How do you solve a simultaneous equation using matrices?

May 18, 2017

Write the equations as matrices.
Multiply both sides by the inverse matrix of the coefficients.

Explanation:

Here is the general principal, without using an actual example.

Equations such as $a x + b y = c \text{ "and" } \mathrm{dx} + e y = f$

can be written as matrices:

$\text{ } \left(\begin{matrix}a & b \\ d & e\end{matrix}\right) \left(\begin{matrix}x \\ y\end{matrix}\right) = \left(\begin{matrix}c \\ f\end{matrix}\right)$

A matrix multiplied by its inverse gives the unit or identity matrix
which is $\left(\begin{matrix}1 & 0 \\ 0 & 1\end{matrix}\right)$

Multiplying by this matrix has the same result as multiplying by $1$.

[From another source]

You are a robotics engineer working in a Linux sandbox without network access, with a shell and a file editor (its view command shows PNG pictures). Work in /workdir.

Let ${M}^{-} 1$ be the inverse of $\left(\begin{matrix}a & b \\ d & e\end{matrix}\right)$

Find this inverse matrix.

Then multiplying both sides by ${M}^{-} 1$ gives:

${M}^{-} 1 \left(\begin{matrix}a & b \\ d & e\end{matrix}\right) \left(\begin{matrix}x \\ y\end{matrix}\right) = {M}^{-} 1 \left(\begin{matrix}c \\ f\end{matrix}\right)$

$\left(\begin{matrix}x \\ y\end{matrix}\right) = {M}^{-} 1 \left(\begin{matrix}c \\ f\end{matrix}\right)$

When you multiply the right side you will have the values for $x \mathmr{and} y$ in the resulting matrix.